Im „Focus“ verlangte Lindner für mehr Dialogbereitschaft und Konsequenz in der Russlandpolitik: „Wenn Russland auf Militärmanöver verzichtet, die unsere osteuropäischen Partner bedrohen, wäre das ein Anlass, die G8-Staatengruppe wiederzubeleben, wenn auch anfangs nur als G7 + 1.“ Es sei besser, mit Putin zu sprechen als nur über ihn.

„Wir sollten Putin die Möglichkeit eröffnen, die Sackgasse der Eskalation zu verlassen“, sagte Lindner.

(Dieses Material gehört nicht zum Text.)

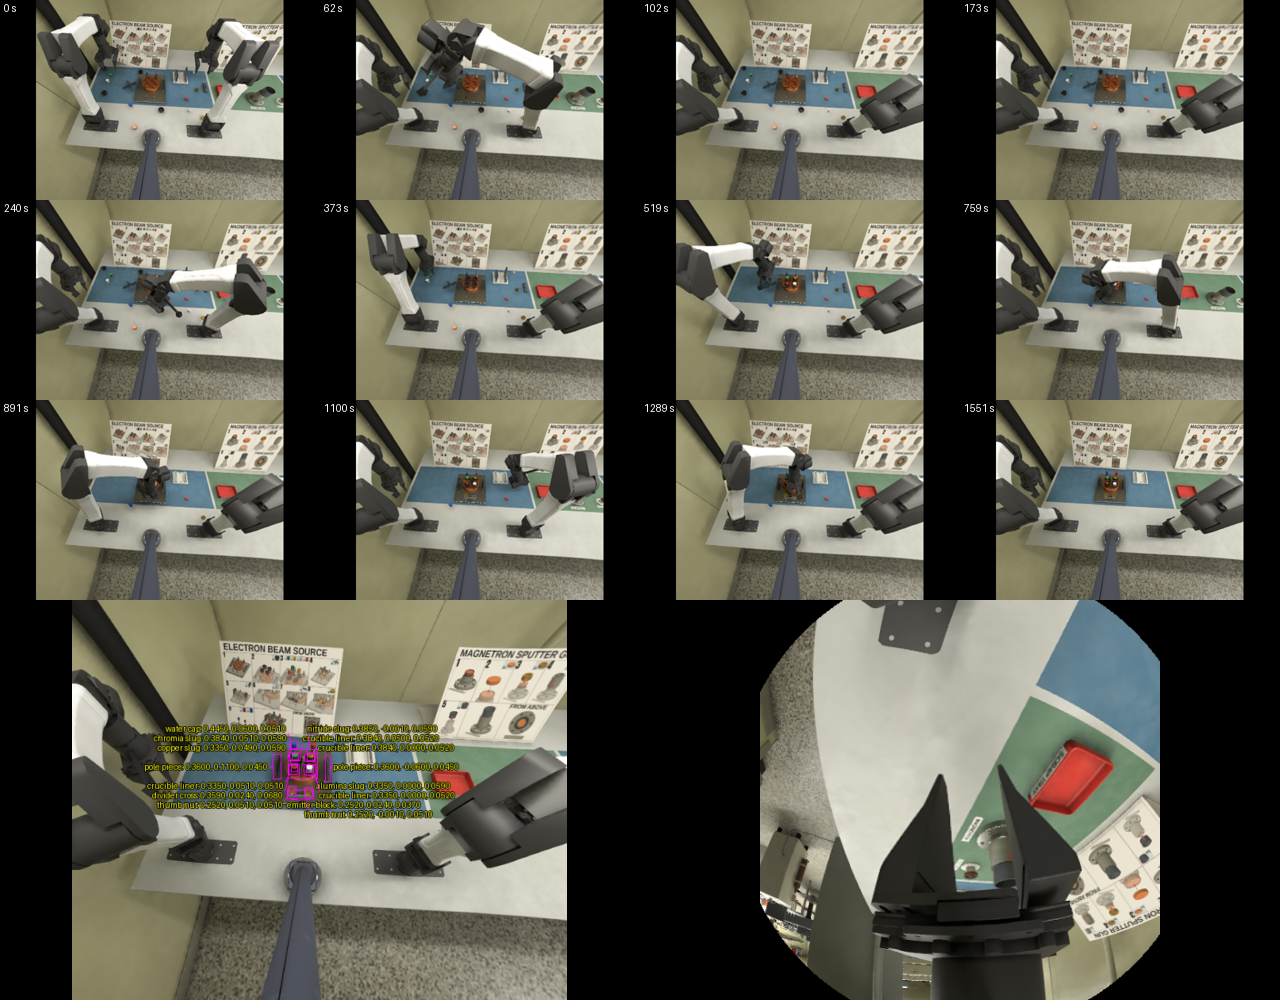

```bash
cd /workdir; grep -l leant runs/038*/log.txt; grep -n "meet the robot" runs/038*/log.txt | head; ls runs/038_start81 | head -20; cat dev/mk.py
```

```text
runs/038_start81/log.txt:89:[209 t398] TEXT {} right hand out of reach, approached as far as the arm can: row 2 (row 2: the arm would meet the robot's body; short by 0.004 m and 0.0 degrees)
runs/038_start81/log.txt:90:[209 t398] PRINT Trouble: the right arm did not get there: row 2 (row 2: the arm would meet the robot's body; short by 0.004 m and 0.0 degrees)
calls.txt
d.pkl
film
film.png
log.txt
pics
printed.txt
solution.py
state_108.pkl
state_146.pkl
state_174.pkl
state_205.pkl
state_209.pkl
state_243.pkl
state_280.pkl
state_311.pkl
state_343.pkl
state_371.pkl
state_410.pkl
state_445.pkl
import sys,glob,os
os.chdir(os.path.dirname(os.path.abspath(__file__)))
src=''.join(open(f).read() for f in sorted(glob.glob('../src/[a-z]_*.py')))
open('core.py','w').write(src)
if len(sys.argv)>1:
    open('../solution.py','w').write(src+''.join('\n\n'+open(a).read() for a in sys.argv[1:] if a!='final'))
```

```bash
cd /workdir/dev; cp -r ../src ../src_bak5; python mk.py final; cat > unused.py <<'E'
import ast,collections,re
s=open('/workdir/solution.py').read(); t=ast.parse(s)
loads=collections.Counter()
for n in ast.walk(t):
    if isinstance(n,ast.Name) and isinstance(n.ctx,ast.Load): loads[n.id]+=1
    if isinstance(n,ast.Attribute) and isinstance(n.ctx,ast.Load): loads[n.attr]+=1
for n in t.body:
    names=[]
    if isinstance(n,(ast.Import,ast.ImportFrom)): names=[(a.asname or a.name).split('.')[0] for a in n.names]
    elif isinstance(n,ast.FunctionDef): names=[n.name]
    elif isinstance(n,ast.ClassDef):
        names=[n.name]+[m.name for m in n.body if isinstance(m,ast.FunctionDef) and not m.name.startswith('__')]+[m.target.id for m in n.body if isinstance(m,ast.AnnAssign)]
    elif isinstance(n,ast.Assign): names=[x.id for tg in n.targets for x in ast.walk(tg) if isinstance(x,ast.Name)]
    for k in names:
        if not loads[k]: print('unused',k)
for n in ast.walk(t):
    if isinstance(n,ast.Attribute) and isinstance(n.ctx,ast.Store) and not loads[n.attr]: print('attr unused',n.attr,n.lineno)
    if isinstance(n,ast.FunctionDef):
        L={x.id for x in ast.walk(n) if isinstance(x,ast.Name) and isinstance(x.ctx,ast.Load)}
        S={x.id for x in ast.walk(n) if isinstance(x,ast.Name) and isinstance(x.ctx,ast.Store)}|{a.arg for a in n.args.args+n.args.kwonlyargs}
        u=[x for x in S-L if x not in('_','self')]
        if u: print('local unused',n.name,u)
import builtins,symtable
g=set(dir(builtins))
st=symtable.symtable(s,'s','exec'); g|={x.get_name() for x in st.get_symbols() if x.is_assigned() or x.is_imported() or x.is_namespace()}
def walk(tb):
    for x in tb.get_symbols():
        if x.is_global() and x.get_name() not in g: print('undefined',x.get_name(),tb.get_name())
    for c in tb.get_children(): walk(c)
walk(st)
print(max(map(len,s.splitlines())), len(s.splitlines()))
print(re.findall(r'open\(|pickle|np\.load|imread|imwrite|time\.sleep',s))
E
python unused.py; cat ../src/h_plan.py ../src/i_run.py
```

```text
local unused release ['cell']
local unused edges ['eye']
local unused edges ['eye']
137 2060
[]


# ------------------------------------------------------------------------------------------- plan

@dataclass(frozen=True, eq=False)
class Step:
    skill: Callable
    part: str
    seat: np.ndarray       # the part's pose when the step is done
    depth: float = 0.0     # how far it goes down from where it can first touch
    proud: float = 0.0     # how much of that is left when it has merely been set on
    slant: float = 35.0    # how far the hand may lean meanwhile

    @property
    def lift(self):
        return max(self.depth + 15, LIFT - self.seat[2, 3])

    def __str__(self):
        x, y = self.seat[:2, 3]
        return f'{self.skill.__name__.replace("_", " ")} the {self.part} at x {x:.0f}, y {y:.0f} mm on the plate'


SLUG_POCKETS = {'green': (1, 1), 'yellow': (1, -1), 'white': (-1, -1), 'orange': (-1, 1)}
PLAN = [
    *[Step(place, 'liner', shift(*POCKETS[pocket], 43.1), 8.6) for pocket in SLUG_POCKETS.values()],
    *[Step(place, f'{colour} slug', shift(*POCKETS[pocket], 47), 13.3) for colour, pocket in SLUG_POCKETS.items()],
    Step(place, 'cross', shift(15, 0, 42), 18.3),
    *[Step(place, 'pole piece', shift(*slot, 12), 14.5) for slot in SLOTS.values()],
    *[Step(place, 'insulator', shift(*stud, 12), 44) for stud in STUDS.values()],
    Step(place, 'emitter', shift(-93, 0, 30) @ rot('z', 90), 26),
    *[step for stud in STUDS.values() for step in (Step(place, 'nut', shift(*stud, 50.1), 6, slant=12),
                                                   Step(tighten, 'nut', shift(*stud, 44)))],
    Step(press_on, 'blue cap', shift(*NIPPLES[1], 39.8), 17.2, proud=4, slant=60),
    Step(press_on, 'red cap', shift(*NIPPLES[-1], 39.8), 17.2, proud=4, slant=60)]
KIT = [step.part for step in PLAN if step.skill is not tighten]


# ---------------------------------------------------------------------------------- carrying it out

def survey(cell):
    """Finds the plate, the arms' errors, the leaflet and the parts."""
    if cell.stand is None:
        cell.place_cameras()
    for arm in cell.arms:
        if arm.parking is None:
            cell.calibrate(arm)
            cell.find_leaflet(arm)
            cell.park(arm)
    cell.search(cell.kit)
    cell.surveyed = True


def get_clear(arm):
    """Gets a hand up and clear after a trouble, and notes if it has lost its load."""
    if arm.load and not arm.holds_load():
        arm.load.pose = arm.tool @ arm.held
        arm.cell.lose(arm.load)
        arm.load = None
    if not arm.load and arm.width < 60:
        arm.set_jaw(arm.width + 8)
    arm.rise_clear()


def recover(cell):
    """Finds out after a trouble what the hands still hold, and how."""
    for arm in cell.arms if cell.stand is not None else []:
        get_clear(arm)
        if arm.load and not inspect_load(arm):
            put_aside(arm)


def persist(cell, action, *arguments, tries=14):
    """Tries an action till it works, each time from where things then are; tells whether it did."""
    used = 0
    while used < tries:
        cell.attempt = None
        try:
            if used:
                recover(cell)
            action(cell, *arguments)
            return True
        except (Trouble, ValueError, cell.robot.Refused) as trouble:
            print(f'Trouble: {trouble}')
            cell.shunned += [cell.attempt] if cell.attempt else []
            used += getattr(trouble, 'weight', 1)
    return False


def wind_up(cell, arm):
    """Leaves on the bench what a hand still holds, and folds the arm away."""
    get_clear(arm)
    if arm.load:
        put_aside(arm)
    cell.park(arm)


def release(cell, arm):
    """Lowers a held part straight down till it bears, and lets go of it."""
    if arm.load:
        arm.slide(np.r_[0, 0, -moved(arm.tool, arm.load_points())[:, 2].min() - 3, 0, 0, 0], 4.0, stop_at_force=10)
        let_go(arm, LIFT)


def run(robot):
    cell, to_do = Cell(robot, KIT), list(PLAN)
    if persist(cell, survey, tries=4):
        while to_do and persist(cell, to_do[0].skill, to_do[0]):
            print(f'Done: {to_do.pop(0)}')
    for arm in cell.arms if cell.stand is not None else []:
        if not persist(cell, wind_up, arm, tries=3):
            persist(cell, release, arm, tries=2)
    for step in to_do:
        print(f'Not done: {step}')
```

Der FDP-Chef forderte zugleich gegenüber Russland mehr Konsequenzen. „Wenn Russland weiter provoziert, dann muss auch der Bau der Nordstream-Pipeline gestoppt werden.“ Obendrein revidierte Lindner die atomare Abrüstungspolitik der FDP aus dem Jahr 2009.

Er sprach sich jetzt gegen den Abzug von US-Atomwaffen aus Deutschland aus. „Es wäre töricht, wenn wir unser Abschreckungspotenzial abräumen“, erklärte Lindner. Deutschland wäre dann schutzlos Erpressungen aus Moskau ausgeliefert. (dts)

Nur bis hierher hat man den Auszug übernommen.